Liska schüttelte energisch den Kopf, doch irgendetwas in ihrem Inneren regte sich bei diesen Worten des Fantasiewebers. Er hat recht, dachte sie entgeistert.

„Aber das wäre mir doch aufgefallen!“, sagte sie trotzdem. Am liebsten würde sie den Fantasieweber bitten, das Gespräch fernab der zahlreichen anderen Augen- und Ohrenpaare fortzusetzen, doch sie hatte schlichtweg keine Kraft mehr. Für den Augenblick zählte nur, den Tag endlich hinter sich zu bringen. Nach Hause zu fahren, sich ins Bett zu verkriechen und an nichts und niemanden mehr denken zu müssen.

Wenn das so ist, sagte ein unausstehlich neunmalkluger Teil ihres Bewusstseins, solltest du endlich aufhören, so viele Fragen zu stellen.

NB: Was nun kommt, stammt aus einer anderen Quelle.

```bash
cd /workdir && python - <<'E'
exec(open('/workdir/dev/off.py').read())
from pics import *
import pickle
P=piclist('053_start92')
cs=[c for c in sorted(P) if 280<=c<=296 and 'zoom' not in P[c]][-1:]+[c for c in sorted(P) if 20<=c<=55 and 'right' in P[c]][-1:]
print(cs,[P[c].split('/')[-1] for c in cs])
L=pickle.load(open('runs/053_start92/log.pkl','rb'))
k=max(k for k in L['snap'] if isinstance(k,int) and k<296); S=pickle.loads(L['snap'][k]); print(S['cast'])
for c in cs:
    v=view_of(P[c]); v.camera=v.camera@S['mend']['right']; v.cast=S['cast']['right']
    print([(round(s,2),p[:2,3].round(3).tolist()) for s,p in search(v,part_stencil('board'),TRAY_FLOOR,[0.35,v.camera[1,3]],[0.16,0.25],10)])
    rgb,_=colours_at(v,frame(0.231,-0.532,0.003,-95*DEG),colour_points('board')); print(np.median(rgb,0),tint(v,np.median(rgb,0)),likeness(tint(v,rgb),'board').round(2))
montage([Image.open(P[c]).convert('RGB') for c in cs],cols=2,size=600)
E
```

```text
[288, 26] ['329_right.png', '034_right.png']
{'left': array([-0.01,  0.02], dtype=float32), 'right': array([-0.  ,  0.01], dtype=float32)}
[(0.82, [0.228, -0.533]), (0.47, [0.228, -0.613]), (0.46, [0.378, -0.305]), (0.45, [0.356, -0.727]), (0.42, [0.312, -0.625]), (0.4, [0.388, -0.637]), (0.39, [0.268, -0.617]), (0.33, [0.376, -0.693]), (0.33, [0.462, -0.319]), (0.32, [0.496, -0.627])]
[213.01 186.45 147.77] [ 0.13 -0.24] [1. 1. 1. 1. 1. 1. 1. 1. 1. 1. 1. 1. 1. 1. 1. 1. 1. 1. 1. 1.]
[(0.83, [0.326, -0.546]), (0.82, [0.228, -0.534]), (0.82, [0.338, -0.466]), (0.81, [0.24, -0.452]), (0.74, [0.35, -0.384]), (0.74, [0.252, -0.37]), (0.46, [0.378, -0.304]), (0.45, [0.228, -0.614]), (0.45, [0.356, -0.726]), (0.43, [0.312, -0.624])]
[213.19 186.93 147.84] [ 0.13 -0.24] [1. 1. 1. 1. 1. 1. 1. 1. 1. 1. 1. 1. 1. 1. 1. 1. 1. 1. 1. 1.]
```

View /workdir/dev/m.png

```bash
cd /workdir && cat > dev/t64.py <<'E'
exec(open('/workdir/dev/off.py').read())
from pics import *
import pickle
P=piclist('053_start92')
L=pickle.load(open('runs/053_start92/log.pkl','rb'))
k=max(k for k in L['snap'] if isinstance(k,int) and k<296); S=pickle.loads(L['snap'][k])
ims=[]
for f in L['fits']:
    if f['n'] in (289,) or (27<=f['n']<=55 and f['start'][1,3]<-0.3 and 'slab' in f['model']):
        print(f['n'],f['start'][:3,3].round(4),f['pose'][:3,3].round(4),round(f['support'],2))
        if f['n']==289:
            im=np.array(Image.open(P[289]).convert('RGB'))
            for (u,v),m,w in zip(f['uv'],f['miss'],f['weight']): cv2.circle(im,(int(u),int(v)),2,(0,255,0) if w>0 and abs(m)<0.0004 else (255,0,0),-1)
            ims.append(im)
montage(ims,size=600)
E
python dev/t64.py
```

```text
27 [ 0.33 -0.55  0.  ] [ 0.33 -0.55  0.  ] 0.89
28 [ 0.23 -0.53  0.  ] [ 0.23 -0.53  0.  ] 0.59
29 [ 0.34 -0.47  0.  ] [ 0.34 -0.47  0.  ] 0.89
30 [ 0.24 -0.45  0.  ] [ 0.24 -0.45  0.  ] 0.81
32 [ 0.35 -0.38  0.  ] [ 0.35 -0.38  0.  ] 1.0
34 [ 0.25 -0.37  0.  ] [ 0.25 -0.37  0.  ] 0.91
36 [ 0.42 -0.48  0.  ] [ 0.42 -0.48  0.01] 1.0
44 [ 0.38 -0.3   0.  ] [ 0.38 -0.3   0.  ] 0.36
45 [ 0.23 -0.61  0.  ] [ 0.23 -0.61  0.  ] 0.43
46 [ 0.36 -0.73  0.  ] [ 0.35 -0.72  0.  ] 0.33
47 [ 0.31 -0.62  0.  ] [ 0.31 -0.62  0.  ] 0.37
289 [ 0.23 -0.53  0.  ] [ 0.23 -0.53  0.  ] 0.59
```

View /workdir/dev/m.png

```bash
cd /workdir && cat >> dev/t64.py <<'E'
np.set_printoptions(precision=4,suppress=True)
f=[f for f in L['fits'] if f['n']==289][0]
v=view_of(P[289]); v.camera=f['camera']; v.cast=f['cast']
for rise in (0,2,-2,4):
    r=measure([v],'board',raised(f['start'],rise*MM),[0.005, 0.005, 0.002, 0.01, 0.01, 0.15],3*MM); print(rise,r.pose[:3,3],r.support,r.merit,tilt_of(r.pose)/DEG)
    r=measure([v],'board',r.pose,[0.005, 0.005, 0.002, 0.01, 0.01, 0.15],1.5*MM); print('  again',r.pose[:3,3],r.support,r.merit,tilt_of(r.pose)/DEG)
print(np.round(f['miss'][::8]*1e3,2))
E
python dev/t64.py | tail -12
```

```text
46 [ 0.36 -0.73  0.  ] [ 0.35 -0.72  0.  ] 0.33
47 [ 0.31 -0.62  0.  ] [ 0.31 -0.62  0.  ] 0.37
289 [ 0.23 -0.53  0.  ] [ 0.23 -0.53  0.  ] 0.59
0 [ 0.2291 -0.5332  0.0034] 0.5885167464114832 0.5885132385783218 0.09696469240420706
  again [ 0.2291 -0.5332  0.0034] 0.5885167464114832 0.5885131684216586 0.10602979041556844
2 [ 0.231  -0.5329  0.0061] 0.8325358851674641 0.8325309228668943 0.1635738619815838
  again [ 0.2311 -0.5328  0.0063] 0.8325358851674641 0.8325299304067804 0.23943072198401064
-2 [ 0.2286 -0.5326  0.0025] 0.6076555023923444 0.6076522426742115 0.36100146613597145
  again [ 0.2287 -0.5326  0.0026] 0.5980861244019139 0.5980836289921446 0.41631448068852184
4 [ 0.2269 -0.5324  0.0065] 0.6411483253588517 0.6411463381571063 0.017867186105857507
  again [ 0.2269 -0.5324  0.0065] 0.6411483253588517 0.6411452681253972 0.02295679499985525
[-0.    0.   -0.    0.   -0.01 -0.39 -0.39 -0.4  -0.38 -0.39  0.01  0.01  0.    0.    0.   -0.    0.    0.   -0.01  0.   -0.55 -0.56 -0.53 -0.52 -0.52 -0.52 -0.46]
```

Terenjo nickte wissend, als hätte er einen flüchtigen Blick in ihren Kopf erhascht. „Ich denke“, sagte er ruhig, „für heute habe ich euch allmählich genug zugemutet. Kehrt in eure Häuser und Wohnungen zurück, schlaft euch aus, tankt Kraft. Ihr werdet sie brauchen; für eure Ausbildung, aber vor allem auch für die Zeit danach. Und seid unbesorgt. Ich kann euch versichern, dass sich auf jede offene Frage eine Antwort finden wird, wenn der Zeitpunkt gekommen ist.

Ich werde euch wissen lassen, auf dem einen oder anderen Wege, wann ihr zur Zeremonie erscheinen müsst. Bis dahin haben meine Schwalben ein Auge auf euch.“

Liska sah dem kleinen Vogel dabei zu, wie er in der Luft übermütig Pirouetten drehte.

Bis dahin haben meine Schwalben ein Auge auf euch.

Obwohl sie sicher war, dass der Fantasieweber es nicht so gemeint hatte, klangen die Worte in ihren Ohren wie eine Drohung.